La Betulia liberata de Mozart à La Seine Musicale
Dans la même veine que l’opéra seria Mitridate (œuvre devenue emblématique des Talens Lyriques), l’unique oratorio que Mozart composa à 15 ans, témoignage de l’instinct dramatique du jeune artiste, est abordé en connaisseur par Christophe Rousset. Le chef rend hommage à la grande variété expressive de cette Béthulie libérée avec le lamento de Cabri, l’air de bravoure d’Ozia ou l’air de fureur d’Achior sans diversifier toutefois l’enchaînement des récitatifs et des airs. La monochromie dans les choix de tempi et de nuances raisonnables semble émaner également du livret de Metastasio qui, inspiré de l’épisode biblique consacré à Judith, en évacue les éléments les plus dramatiques comme la violence et l’amour d’Holopherne ou sa décapitation, au profit de discussions sur la croyance en l’existence d’un Dieu unique, la conversion au judaïsme d’un prince ammonite et le repentir des juifs qui n’ont pu admettre que leur Dieu pouvait se servir d’une femme pour les libérer.
Le rôle d’Ozia offre une partie de ténor très développée que Pablo Bemsch assume consciencieusement sans pour autant en rendre toute la richesse expressive. Agrippé à sa partition, il endosse son personnage sans théâtralité et sa voix, bien qu’homogène et timbrée, ne délivre que de rares nuances. Sa vocalité précise sur les vocalises s’affirme cependant progressivement, offrant dans son dernier air (« se Dio veder tu vuoi ») des arrivées délicates sur les notes aiguës. Il dialogue avec le chœur dans des pages d’une grande beauté (« Pietà, se irato sei »), maintenant le phrasé d’une voix vibrante et homogène manquant cependant de variété de couleurs.
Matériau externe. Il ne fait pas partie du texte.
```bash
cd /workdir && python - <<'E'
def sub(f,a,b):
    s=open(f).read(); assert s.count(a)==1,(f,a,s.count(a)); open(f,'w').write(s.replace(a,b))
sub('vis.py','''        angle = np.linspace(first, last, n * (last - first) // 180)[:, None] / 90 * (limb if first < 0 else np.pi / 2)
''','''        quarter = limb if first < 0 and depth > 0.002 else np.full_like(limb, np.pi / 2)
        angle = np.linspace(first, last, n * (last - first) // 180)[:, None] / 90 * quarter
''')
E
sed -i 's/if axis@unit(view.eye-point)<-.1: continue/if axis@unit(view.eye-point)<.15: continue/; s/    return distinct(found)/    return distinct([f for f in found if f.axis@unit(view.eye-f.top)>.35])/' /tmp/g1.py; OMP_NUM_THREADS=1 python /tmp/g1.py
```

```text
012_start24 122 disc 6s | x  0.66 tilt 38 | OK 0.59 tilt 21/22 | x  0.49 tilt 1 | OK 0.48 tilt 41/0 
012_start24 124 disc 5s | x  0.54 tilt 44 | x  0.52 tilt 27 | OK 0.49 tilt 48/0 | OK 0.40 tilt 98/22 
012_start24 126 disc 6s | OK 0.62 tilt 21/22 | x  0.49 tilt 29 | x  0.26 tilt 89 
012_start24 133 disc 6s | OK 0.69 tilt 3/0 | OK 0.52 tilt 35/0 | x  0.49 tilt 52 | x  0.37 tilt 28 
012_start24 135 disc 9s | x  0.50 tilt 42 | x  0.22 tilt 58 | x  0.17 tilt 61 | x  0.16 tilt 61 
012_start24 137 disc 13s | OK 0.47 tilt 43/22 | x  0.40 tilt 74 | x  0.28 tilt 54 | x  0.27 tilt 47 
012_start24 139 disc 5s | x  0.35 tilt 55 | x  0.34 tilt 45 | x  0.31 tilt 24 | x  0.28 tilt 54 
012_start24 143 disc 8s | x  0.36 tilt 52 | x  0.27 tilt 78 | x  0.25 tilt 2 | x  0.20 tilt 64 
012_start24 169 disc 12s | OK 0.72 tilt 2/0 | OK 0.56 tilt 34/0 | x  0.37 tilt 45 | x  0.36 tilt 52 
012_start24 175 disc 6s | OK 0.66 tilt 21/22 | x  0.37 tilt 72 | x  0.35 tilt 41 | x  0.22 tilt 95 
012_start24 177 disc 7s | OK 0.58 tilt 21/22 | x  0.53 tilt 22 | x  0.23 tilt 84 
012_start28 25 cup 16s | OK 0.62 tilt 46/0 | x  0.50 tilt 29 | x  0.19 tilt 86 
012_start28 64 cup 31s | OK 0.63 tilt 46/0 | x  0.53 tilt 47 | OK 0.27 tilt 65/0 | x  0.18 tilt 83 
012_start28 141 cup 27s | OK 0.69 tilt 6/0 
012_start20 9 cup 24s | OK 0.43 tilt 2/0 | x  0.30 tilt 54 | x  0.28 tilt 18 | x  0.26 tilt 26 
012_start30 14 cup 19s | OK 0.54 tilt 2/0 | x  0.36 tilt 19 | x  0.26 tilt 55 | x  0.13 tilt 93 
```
La soprano Sandrine Piau est Amital, noble dame israélite, de toute sa voix et de toute son expressivité. Avec une autorité renforcée par des gestes de bras et des mouvements de tête, elle accuse Ozia d’être responsable par son inflexibilité de toute la détresse endurée par la population. Sa voix homogène et souple se colore selon qu’elle exprime la colère dans une projection vibrante, la préoccupation à l’aide de vocalises périlleuses et la contrition dans une grande douceur entrecoupée de silences habités. Couronnée d’un vif succès, elle reçoit un bouquet de fleurs d’un spectateur-fan et semble même quelque peu gênée d’être la seule ainsi récompensée.
Giuditta est incarnée par la mezzo-soprano Teresa Iervolino avec une expressivité aussi intense que le rose de sa robe et une puissance inébranlable dans les récits comme dans les airs. Pour ce faire, elle convoque fréquemment la voix de poitrine et use largement de la couverture des sons (les vocalises commencées « A » se terminent très souvent sur « O »). Elle raconte lors d’un long récit accompagné sa visite chez l’ennemi et le meurtre d’Holopherne les bras levés, s’adressant aux uns et aux autres sans perdre de vue le chef.
Nahuel di Pierro demeure un Achior convainquant tant son interprétation est expressive et théâtrale. Les récits sont teintés de mille couleurs et d’une grande variété d’accentuations. Il groove même dans l’introduction de l’air de fureur « Terribile d’aspetto » au cours duquel il décrit Holopherne d’une voix résonnante et riche, les vocalises détachées rendant le terrifiant du personnage et les sons détimbrés évoquant la peur qu’il inspire. C’est dans une grande suavité et en voix mixte qu’il répudie sa religion polythéiste et jure de n’aimer que le Dieu d’Abraham.
Les deux rôles de Cabri et Carmi sont interprétés par la soprano Amanda Forsythe au cours de deux airs engageants. Cabri décrit la misère qui règne à Béthulie à l’aide de grands intervalles que la chanteuse réalise aisément, contrôlant son vibrato dans l’évocation des pleurs tout en gardant une homogénéité sur toute la tessiture. Carmi raconte la débâcle de l’ennemi dans un air rapide et avec un grand engagement.
Le tragique de l’œuvre émerge dès l’ouverture, qui requiert pas moins de quatre cors et deux trompettes (tous naturels, sans pistons), que Les Talens Lyriques interprètent vivement. Le continuo offre une variété de couleurs faisant alterner le clavecin pour la narration et l’orgue dès qu’il s’agit de Dieu. La force dramatique repose également sur des pages chorales éloquentes qu’interprète le Chœur accentus préparé par Christophe Grapperon. L’homogénéité et la cohésion sonore de l’ensemble font des trois interventions du chœur des moments clés, qui respectent toutefois la retenue inspirée par le chef mais que le public quant à lui, ne conserve guère, applaudissant chaleureusement les interprètes.